86. Partition List

Given a linked list and a value x, partition it such that all nodes less than x come before nodes greater than or equal to x.

You should preserve the original relative order of the nodes in each of the two partitions.

For example, Given 1->4->3->2->5->2 and x = 3, return 1->2->2->4->3->5.

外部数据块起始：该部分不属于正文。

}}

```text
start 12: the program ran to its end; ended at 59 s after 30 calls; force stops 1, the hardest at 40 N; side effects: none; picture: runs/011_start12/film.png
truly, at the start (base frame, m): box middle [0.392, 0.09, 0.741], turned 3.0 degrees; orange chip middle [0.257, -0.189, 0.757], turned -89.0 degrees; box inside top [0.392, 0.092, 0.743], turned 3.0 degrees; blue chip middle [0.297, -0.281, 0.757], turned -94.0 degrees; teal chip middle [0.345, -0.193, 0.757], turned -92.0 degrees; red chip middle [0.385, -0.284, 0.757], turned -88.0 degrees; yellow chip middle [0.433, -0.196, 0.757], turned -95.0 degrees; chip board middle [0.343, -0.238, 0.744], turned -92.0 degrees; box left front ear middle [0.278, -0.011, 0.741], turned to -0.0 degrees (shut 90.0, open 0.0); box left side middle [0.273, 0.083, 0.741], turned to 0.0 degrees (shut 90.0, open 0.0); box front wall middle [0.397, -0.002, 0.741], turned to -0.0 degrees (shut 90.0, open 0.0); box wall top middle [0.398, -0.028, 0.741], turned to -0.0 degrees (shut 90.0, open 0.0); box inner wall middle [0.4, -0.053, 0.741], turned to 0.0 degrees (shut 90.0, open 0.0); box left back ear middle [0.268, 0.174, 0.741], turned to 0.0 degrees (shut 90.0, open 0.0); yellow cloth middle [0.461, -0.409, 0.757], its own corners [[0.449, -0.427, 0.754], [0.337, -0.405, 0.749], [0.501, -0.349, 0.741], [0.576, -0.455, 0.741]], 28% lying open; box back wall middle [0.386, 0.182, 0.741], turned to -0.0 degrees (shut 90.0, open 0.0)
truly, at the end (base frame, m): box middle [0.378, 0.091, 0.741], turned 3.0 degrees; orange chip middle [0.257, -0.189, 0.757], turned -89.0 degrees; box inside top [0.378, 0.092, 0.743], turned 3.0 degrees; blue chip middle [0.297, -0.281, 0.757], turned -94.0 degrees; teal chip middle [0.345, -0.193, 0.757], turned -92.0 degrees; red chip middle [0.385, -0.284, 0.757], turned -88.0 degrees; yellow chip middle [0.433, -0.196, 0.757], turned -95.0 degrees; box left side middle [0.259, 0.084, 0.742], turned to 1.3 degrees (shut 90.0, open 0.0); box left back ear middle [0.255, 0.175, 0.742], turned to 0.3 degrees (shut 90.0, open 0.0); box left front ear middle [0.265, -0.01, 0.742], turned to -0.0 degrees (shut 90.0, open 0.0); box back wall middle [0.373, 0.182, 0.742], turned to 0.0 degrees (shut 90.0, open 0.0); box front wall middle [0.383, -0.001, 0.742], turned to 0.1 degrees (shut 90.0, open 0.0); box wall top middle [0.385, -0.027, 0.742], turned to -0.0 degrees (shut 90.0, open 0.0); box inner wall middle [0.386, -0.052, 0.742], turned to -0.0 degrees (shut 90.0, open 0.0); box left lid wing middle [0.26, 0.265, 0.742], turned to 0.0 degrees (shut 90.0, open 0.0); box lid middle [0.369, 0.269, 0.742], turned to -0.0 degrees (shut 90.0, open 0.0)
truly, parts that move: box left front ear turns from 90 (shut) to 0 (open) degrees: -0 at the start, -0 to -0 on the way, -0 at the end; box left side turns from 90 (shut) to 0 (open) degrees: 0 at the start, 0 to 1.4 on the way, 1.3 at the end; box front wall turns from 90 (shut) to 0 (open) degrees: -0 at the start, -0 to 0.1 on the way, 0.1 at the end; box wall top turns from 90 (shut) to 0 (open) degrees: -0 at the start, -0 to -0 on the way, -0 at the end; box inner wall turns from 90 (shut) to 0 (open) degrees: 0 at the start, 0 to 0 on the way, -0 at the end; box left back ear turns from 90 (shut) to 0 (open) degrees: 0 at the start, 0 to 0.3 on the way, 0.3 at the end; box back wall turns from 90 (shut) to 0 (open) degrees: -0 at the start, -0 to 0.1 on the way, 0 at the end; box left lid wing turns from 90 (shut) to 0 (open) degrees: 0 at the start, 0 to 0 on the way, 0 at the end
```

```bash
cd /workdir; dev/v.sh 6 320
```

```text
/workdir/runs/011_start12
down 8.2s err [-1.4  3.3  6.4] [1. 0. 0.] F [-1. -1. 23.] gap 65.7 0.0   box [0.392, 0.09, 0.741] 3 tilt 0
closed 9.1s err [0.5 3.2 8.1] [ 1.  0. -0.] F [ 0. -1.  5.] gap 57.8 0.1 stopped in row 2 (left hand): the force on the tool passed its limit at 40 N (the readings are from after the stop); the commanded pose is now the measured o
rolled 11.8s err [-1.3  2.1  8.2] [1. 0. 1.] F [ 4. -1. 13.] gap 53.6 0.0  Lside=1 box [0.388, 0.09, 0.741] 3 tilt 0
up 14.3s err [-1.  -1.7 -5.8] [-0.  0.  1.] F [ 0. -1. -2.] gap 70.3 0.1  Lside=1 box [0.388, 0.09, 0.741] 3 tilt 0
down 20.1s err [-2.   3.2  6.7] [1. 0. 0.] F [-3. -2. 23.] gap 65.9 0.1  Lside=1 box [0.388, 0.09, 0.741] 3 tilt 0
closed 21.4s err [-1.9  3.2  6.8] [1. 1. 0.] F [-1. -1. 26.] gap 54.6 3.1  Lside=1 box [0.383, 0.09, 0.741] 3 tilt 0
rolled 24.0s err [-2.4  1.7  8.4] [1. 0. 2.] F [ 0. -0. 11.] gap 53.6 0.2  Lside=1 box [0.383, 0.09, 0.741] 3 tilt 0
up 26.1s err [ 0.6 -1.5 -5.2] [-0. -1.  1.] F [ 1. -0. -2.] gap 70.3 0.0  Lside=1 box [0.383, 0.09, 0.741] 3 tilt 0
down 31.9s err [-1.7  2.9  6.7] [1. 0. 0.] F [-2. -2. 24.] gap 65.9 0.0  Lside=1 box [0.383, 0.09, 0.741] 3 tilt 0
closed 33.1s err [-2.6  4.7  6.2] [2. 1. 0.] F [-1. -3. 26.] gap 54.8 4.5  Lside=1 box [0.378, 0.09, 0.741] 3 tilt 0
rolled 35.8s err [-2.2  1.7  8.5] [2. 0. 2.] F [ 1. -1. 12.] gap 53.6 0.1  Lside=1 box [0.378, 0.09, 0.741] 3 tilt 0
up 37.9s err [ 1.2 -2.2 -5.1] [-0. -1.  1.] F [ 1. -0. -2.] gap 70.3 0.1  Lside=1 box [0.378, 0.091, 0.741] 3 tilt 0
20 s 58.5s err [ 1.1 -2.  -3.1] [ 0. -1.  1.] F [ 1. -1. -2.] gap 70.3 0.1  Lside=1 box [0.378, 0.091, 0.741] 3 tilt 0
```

实现链表中的快排的partiition，将链表分成两部分，一部分大于pival，一部分小于pival

/**
 * Definition for singly-linked list.
 * struct ListNode {
 *     int val;
 *     ListNode *next;
 *     ListNode(int x) : val(x), next(NULL) {}
 * };
 */
class Solution {
public:
    ListNode* partition(ListNode* head, int x) {
        ListNode left(0), right(0);
        ListNode *l = &left, *r = &right;

        while(head){
        //此处使用指针的引用，因为后面要修改指针的值(与修改指针指向的值区分开来)
            ListNode* &ref = head->val < x ? l : r;
            ref->next = head;
            //修改指针的值，此时如果是ref == l,那么执行下面的语句就l = l->next，如果不是引用，那么l的值不会变.
            ref = ref->next;

            head = head->next;
        }
        l->next = right.next;
        r->next = NULL;
        return left.next;
    }
};

简洁易懂的方法

/**
 * Definition for singly-linked list.
 * struct ListNode {
 *     int val;
 *     ListNode *next;
 *     ListNode(int x) : val(x), next(NULL) {}
 * };
 */
class Solution {
public:
    ListNode* partition(ListNode* head, int x) {
        ListNode left(0), right(0);
        ListNode *l = &left, *r = &right;

        while(head){
            if(head->val < x){
                l->next = head;
                l = l->next;
            }else{
                r->next = head;
                r = r->next;
            }
            head= head->next;
        }
        l->next = right.next;
        r->next = NULL;
        return left.next;
    }
};